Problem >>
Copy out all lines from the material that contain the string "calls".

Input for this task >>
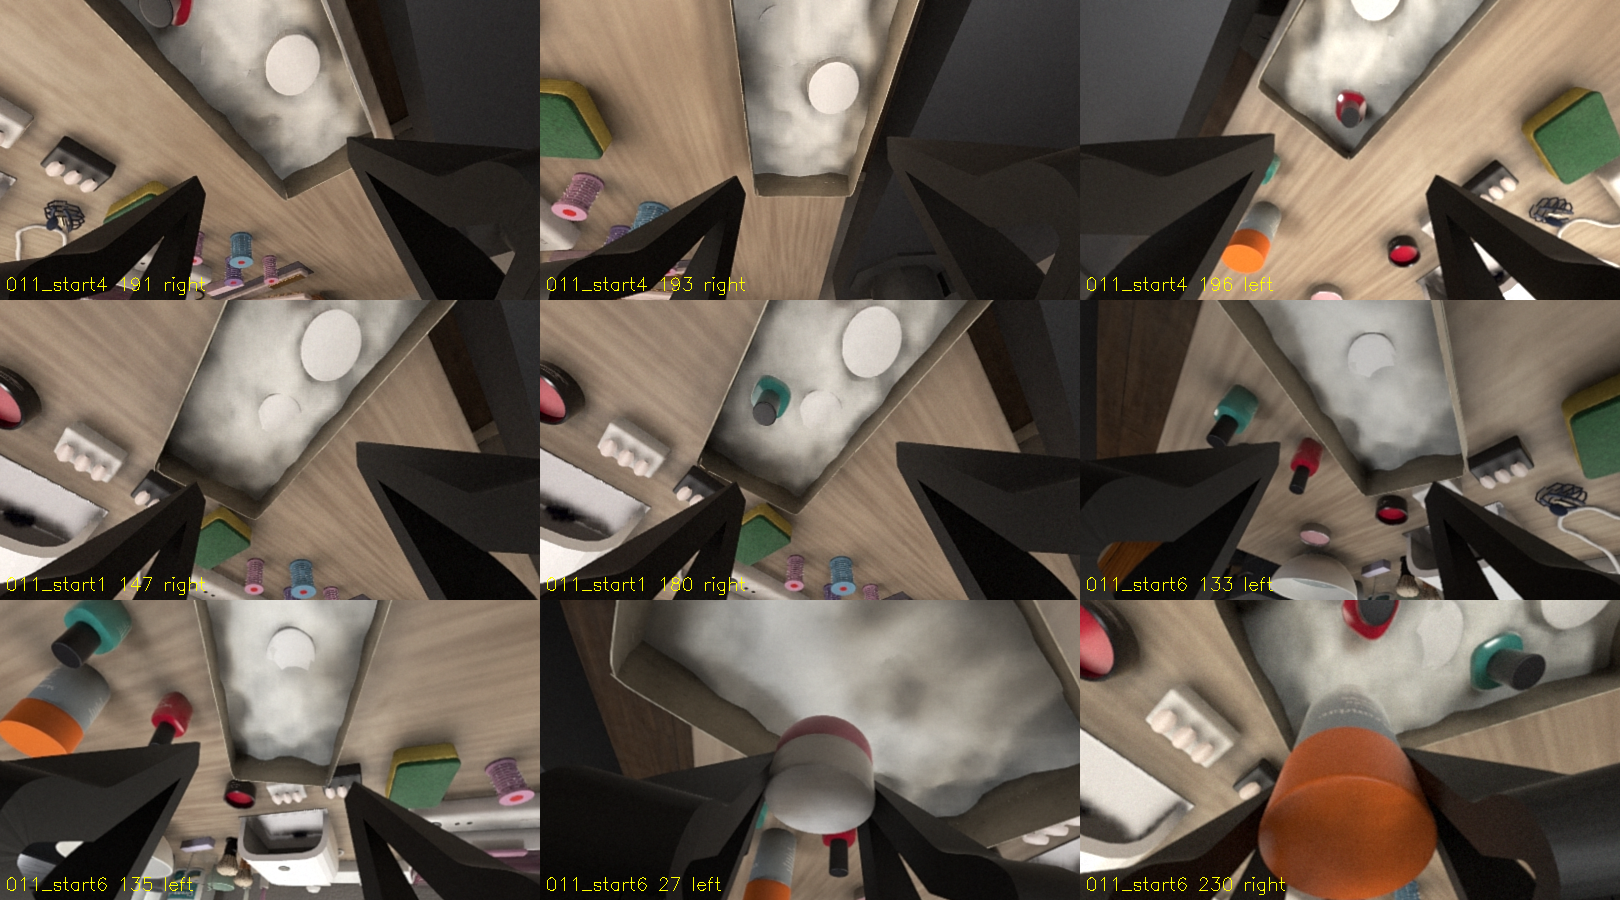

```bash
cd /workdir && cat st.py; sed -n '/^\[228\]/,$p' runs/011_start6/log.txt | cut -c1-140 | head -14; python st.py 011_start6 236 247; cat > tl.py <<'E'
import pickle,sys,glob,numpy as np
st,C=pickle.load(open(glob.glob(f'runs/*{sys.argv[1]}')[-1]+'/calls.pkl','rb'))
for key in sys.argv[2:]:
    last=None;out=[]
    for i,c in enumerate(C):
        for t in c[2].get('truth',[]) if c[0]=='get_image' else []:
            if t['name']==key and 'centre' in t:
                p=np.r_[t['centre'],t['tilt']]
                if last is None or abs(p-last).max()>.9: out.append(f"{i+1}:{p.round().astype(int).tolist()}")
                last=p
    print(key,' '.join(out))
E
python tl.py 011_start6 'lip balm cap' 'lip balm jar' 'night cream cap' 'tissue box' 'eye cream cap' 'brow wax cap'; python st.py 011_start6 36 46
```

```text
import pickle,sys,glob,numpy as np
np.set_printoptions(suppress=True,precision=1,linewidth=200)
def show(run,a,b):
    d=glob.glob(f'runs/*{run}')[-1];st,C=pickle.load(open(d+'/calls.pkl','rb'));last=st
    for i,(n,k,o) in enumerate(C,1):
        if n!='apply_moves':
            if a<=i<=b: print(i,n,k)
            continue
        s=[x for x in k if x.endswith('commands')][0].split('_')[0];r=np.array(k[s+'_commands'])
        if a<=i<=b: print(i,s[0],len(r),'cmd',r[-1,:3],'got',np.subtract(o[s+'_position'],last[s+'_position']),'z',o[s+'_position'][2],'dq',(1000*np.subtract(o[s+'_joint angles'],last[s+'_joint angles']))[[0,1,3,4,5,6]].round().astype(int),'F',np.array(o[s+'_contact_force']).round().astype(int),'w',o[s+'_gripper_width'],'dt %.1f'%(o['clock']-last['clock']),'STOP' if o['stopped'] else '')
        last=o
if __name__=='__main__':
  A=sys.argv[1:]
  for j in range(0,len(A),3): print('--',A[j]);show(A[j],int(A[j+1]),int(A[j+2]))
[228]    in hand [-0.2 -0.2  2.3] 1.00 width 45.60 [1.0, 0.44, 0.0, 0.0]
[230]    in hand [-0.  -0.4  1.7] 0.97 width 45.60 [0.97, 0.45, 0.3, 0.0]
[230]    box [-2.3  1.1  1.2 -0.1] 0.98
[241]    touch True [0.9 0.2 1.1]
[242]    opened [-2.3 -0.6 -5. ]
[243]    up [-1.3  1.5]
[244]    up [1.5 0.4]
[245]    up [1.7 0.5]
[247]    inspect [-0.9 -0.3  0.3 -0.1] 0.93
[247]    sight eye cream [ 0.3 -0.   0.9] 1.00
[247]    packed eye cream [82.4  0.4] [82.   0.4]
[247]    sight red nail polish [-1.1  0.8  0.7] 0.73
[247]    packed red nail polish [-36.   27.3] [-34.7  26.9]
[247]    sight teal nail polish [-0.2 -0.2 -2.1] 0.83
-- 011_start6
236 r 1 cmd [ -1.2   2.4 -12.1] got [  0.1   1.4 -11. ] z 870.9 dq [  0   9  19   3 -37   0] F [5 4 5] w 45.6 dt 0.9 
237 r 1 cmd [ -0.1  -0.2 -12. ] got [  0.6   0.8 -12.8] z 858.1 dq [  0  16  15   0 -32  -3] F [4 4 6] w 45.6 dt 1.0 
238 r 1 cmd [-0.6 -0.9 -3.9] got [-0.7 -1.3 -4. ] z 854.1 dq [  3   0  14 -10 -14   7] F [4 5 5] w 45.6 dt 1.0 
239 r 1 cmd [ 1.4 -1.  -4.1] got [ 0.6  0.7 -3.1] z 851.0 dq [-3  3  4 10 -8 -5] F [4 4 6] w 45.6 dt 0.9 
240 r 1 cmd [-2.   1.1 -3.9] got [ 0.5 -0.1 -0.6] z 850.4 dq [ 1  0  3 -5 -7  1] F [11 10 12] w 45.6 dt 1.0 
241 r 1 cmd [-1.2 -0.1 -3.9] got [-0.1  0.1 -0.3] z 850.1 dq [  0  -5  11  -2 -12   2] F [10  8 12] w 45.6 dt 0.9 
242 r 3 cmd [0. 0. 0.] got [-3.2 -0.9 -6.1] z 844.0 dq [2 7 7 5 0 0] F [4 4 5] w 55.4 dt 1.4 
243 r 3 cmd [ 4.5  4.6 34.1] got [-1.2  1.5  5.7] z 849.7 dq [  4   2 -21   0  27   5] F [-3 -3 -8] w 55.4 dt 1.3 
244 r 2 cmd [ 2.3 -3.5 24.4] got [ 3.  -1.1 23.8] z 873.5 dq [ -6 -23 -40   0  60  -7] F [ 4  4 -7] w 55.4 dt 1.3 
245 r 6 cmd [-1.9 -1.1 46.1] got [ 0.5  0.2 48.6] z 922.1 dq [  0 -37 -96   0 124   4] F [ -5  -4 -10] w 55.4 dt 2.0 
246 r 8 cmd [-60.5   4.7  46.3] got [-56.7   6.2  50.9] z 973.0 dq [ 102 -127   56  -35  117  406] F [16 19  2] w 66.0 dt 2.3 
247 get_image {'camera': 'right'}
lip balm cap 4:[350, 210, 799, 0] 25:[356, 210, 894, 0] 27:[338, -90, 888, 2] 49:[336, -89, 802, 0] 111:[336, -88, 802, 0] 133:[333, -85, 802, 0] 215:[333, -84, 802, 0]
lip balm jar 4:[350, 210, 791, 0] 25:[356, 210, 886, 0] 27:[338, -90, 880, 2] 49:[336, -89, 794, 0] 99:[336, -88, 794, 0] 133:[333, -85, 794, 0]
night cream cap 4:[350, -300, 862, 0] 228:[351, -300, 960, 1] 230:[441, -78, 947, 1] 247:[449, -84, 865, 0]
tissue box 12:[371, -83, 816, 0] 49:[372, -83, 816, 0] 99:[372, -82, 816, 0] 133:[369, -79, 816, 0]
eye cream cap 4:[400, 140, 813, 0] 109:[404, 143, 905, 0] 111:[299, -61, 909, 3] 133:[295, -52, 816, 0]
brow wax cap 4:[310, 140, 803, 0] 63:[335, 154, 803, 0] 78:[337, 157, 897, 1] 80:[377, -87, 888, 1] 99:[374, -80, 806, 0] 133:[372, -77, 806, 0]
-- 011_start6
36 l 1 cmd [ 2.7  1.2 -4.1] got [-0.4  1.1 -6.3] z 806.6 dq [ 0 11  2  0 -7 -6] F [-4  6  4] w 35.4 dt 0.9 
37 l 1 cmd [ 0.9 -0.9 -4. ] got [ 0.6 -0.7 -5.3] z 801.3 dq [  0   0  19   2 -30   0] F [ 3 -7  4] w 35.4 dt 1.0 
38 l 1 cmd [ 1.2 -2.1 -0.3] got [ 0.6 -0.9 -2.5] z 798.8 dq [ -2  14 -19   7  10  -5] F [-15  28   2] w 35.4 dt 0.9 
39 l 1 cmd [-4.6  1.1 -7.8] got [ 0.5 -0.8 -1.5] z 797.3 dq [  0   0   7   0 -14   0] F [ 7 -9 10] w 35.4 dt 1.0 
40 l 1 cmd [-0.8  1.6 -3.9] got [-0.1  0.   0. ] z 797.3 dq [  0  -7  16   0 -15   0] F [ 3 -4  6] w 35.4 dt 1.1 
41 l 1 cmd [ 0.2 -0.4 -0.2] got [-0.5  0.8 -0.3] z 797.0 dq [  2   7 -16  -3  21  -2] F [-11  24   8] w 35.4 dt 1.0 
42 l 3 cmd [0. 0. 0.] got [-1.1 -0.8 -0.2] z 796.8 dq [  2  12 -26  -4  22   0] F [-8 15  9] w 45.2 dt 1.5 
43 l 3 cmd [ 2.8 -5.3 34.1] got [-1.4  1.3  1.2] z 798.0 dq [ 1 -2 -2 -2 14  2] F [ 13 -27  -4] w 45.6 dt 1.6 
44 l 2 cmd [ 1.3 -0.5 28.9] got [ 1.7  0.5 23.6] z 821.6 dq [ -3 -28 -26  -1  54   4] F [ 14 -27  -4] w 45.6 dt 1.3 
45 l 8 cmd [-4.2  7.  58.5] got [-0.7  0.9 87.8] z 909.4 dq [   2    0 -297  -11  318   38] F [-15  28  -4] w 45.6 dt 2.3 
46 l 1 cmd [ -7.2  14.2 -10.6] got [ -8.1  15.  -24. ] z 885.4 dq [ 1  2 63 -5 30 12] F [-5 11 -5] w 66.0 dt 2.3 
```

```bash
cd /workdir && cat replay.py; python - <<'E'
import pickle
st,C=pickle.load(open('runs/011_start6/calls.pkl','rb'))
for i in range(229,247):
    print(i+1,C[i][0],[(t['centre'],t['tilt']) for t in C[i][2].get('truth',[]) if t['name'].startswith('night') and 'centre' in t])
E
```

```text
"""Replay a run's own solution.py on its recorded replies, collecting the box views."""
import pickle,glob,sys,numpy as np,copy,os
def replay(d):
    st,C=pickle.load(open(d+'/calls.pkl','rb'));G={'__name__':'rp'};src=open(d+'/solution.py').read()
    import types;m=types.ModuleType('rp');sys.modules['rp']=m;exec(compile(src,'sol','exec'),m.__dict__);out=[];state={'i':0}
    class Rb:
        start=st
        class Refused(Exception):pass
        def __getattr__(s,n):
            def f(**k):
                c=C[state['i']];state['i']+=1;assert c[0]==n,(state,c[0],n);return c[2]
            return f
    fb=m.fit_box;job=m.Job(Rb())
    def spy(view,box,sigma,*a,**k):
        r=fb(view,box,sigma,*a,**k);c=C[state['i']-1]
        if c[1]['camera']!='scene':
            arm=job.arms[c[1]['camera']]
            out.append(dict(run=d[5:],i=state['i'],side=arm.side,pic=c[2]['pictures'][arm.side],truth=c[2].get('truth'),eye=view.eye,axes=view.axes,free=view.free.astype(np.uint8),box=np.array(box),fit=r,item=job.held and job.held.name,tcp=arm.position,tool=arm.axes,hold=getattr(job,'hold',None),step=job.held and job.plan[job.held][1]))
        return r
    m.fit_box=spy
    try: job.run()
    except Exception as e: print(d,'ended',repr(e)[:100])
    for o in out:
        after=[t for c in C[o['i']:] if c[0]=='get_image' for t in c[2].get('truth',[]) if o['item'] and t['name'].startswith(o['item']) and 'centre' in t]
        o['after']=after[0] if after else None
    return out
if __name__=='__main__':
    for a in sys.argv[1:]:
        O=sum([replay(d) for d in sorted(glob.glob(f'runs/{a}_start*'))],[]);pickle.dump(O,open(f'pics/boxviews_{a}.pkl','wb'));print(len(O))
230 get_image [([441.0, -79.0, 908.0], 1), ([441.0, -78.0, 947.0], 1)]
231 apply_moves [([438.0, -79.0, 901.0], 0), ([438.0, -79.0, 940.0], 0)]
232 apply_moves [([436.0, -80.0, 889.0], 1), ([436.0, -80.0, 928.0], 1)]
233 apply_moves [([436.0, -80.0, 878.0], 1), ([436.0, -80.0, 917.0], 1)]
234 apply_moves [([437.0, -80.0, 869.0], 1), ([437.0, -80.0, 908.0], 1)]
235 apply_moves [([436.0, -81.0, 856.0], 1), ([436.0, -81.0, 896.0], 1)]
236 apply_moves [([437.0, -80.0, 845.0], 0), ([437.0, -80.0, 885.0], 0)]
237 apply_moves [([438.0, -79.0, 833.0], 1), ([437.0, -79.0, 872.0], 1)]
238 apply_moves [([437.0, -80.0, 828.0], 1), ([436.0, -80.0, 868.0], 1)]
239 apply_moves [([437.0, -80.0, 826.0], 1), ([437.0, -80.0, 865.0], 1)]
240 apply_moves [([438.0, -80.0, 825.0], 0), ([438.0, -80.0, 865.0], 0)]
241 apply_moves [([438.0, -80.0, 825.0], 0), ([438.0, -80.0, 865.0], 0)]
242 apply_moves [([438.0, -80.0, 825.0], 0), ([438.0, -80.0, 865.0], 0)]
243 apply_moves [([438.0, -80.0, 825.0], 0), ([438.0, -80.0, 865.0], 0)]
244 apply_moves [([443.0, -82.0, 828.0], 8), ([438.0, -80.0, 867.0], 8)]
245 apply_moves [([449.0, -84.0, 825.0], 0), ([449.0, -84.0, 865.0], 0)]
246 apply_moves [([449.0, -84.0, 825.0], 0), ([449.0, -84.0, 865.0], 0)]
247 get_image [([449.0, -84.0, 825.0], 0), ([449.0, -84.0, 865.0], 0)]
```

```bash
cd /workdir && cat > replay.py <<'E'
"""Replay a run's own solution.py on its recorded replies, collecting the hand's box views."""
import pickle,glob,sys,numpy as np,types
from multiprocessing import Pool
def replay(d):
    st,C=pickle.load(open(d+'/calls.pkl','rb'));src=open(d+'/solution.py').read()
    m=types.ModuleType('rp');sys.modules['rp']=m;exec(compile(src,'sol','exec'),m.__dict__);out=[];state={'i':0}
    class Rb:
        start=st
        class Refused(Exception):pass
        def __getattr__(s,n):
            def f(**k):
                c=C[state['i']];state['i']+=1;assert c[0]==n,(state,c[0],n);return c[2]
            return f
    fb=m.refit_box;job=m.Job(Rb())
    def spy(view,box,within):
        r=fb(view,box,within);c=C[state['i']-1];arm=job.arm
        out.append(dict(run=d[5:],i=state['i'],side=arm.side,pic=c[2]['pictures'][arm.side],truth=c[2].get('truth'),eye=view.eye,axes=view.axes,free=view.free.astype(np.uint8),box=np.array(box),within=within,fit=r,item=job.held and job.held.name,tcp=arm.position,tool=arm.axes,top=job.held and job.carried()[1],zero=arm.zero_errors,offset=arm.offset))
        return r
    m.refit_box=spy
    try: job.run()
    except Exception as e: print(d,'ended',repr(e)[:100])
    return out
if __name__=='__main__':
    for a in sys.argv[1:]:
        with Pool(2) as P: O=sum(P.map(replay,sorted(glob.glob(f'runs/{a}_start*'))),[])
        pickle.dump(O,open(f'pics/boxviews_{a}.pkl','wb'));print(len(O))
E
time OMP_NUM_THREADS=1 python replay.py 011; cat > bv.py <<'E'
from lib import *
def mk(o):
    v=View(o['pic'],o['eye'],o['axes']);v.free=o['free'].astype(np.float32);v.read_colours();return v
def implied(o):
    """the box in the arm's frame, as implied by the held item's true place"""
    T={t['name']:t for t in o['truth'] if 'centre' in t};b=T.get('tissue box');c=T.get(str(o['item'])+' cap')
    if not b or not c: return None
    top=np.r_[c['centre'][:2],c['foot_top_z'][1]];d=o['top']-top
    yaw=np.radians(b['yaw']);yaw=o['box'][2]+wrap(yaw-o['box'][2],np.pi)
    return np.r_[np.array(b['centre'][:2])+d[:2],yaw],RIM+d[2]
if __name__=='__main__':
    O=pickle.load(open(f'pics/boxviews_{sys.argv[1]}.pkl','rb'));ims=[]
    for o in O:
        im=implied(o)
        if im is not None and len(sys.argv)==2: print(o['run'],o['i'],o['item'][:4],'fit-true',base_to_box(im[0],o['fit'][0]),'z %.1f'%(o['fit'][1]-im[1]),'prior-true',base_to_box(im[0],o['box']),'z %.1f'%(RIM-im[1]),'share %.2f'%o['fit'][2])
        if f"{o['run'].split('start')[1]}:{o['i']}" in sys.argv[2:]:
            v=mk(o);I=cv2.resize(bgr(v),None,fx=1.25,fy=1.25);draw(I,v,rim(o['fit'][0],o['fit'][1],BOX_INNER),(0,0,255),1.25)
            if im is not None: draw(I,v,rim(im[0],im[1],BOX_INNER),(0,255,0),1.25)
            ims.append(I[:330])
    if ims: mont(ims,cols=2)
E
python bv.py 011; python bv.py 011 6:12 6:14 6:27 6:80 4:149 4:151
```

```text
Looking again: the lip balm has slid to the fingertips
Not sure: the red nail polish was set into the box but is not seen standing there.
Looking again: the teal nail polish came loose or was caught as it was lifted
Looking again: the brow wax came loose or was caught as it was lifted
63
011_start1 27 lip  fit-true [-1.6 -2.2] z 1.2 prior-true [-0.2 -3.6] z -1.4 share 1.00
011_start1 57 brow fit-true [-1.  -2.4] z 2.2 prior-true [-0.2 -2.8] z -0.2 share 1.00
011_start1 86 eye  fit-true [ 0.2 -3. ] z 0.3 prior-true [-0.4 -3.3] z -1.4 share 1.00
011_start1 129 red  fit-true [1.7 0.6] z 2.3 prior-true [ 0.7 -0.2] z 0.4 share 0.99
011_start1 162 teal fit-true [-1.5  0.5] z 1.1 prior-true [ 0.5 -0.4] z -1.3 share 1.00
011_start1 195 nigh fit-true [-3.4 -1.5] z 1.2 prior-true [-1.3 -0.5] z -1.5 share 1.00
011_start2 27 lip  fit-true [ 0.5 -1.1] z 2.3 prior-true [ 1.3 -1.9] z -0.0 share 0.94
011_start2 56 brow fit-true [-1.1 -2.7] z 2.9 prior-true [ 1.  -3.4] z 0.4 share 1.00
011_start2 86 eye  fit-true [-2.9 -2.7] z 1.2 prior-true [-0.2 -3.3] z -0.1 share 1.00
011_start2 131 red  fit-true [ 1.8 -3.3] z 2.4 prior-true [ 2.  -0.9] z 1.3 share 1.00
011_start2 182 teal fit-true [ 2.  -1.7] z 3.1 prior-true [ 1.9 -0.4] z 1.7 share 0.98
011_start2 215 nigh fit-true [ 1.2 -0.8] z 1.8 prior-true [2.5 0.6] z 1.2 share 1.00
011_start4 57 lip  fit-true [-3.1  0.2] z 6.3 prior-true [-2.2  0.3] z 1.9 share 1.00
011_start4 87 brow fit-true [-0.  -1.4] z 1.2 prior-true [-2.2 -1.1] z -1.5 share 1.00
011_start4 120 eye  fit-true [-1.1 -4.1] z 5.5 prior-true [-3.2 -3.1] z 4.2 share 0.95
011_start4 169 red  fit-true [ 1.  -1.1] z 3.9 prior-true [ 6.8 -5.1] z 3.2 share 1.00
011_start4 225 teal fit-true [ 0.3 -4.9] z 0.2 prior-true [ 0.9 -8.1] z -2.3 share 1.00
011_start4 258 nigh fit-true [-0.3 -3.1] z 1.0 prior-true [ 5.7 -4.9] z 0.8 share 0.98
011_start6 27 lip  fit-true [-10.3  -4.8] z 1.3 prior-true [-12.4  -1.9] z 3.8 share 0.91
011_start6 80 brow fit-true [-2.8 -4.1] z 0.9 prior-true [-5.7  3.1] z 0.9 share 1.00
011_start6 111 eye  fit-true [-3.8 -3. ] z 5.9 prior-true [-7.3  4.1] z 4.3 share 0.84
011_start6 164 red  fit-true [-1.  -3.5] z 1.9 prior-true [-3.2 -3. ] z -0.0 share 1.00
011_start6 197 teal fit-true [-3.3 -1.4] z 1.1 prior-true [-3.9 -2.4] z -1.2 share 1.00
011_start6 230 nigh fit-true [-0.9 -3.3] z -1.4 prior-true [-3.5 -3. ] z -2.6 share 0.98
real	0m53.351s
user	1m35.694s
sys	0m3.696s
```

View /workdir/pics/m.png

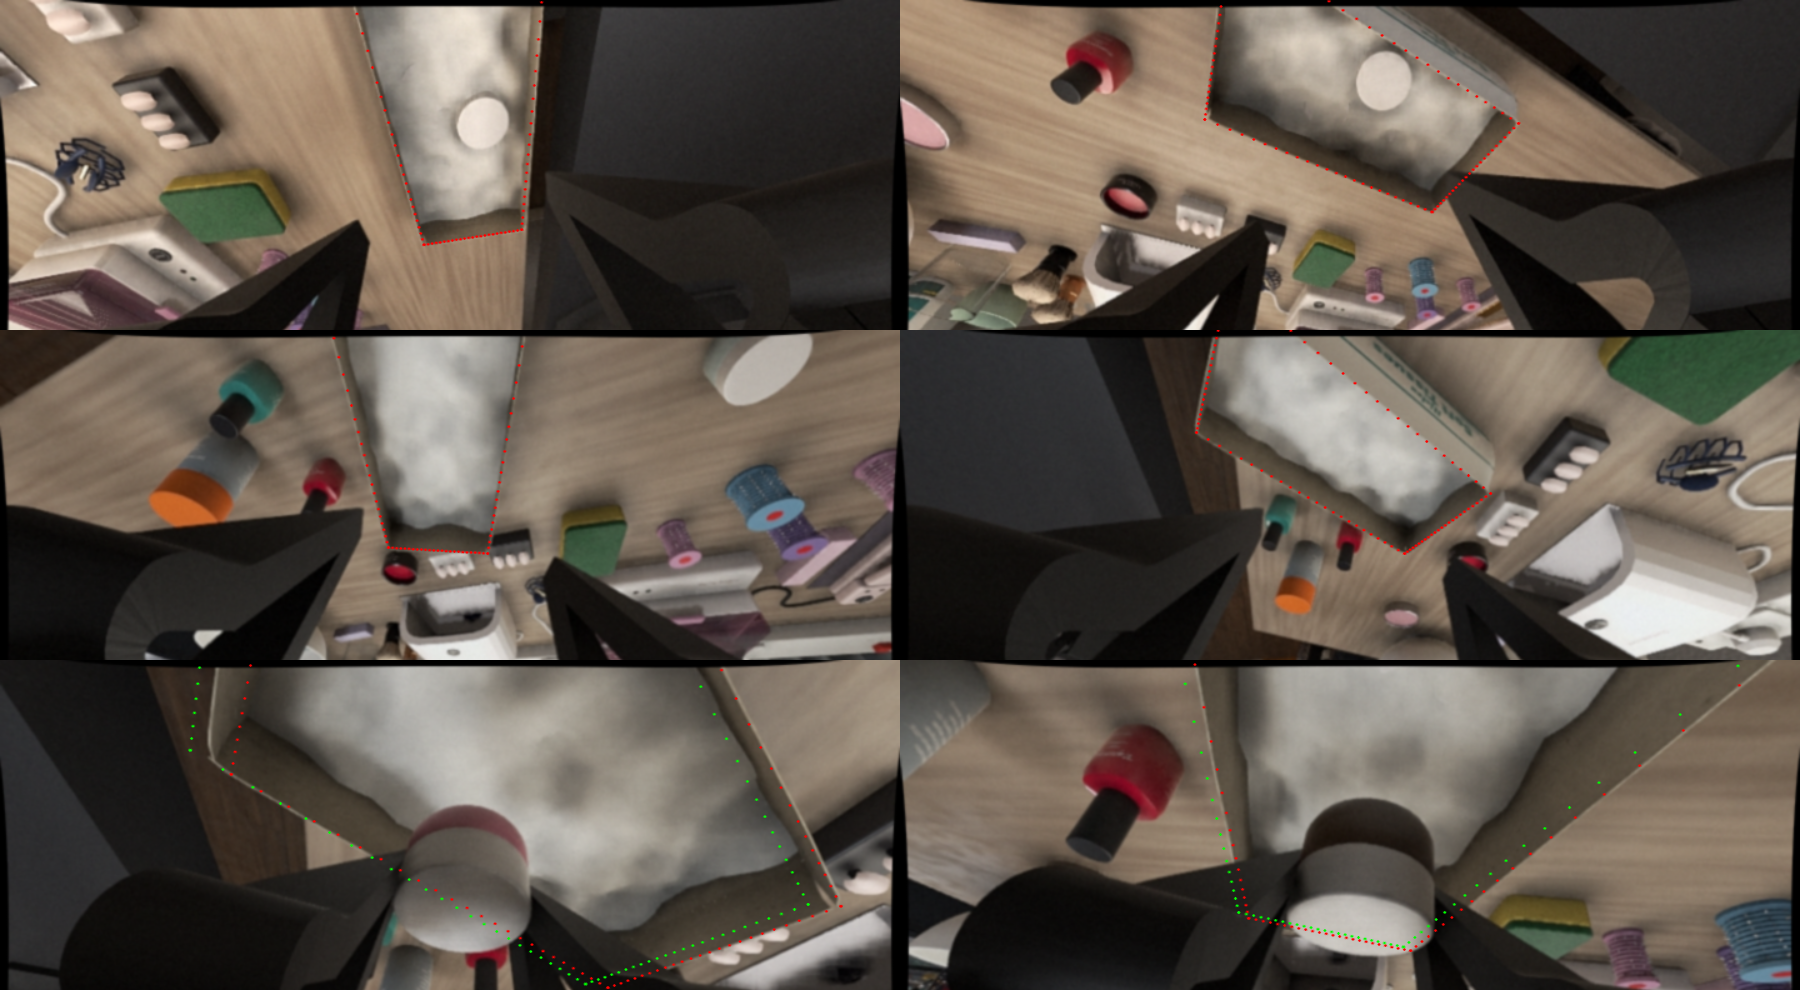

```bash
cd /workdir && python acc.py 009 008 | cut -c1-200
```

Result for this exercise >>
st,C=pickle.load(open(glob.glob(f'runs/*{sys.argv[1]}')[-1]+'/calls.pkl','rb'))
    d=glob.glob(f'runs/*{run}')[-1];st,C=pickle.load(open(d+'/calls.pkl','rb'));last=st
st,C=pickle.load(open('runs/011_start6/calls.pkl','rb'))
    st,C=pickle.load(open(d+'/calls.pkl','rb'));G={'__name__':'rp'};src=open(d+'/solution.py').read()
    st,C=pickle.load(open(d+'/calls.pkl','rb'));src=open(d+'/solution.py').read()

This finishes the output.